Dari beberapa program yang di tawarkan Fulbright, terdapat satu program yang di sebut Foreign Language Teaching Assistant (FLTA). FLTA diperuntukkan bagi guru, dosen atau lulusan S1. Tentu ada beberapa syarat yang harus dipenuhi jika ingin melamar program tersebut seperti yang tertera di website www.aminef.or.id.Sebagai seorang penerima beasiswa Fulbright FLTA program, penulis ingin sedikit berbagi khususnya bagi lulusan S1 bahasa Inggris yang ingin ke Amerika dan tinggal disana selama hampir 10 bulan.
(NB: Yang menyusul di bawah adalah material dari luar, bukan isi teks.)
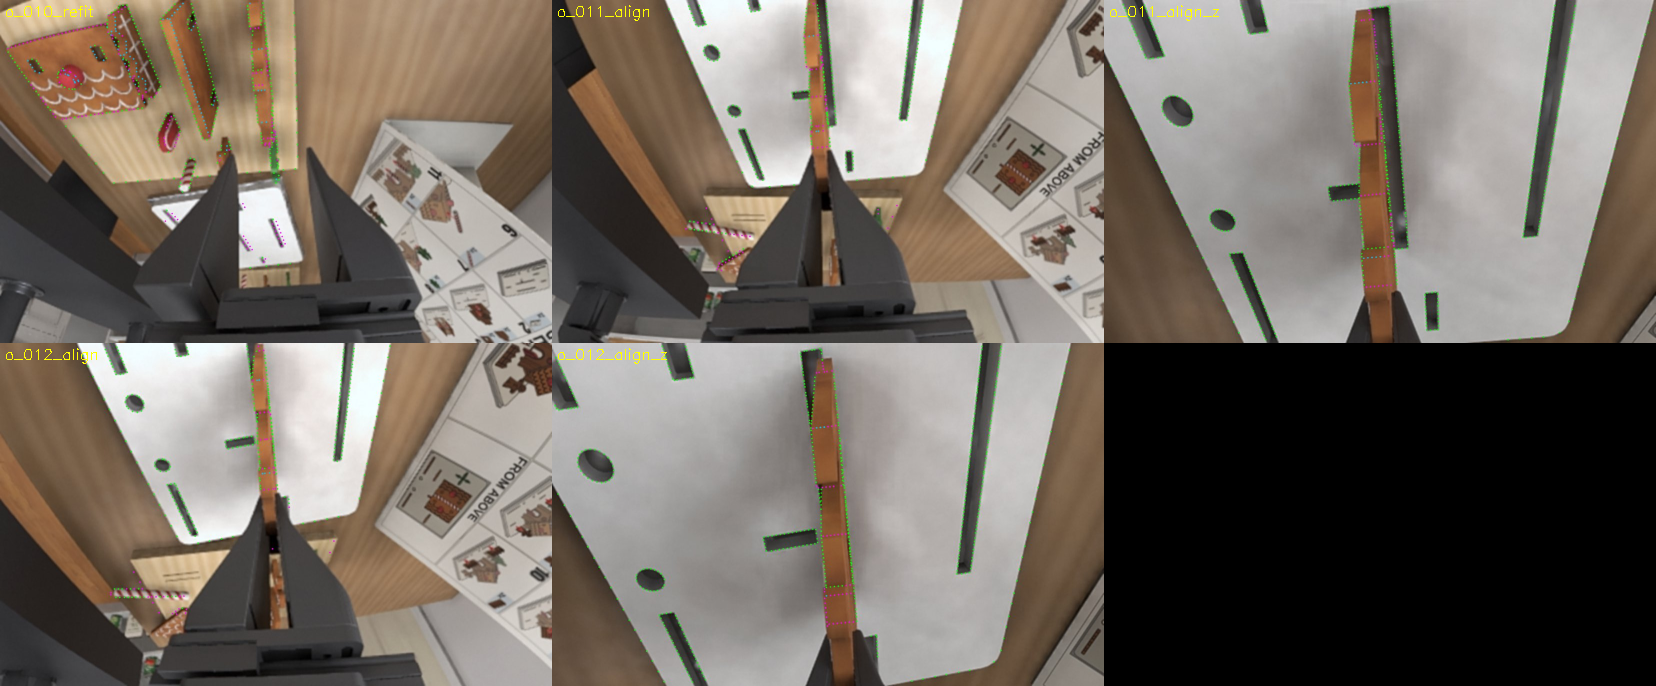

FLTA merupakan salah satu program yang di tawarkan beasiswa Fulbright untuk mengajar bahasa dan kebudayaan Indonesia serta mengambil beberapa mata kuliah di universitas di Amerika. Program ini bertujuan untuk memberikan kesempatan kepada penerima untuk menjadi duta Indonesia mempromosikan Indonesia di Amerika, sekaligus memperbaiki kemampuan mengajar dengan mengambil mata kuliah serta kemampuan Bahasa Inggris penerima dengan tinggal dan seringnya berkomunikasi dengan masyarakat Amerika.

Pada periode 2013/2014, Indonesia mengirim 10 orang FLTA untuk berangkat ke Amerika dan tersebar di berbagai universitas di sana. Pertanyaannya adalah bagaimana tahapan proses seleksi beasiswa ini?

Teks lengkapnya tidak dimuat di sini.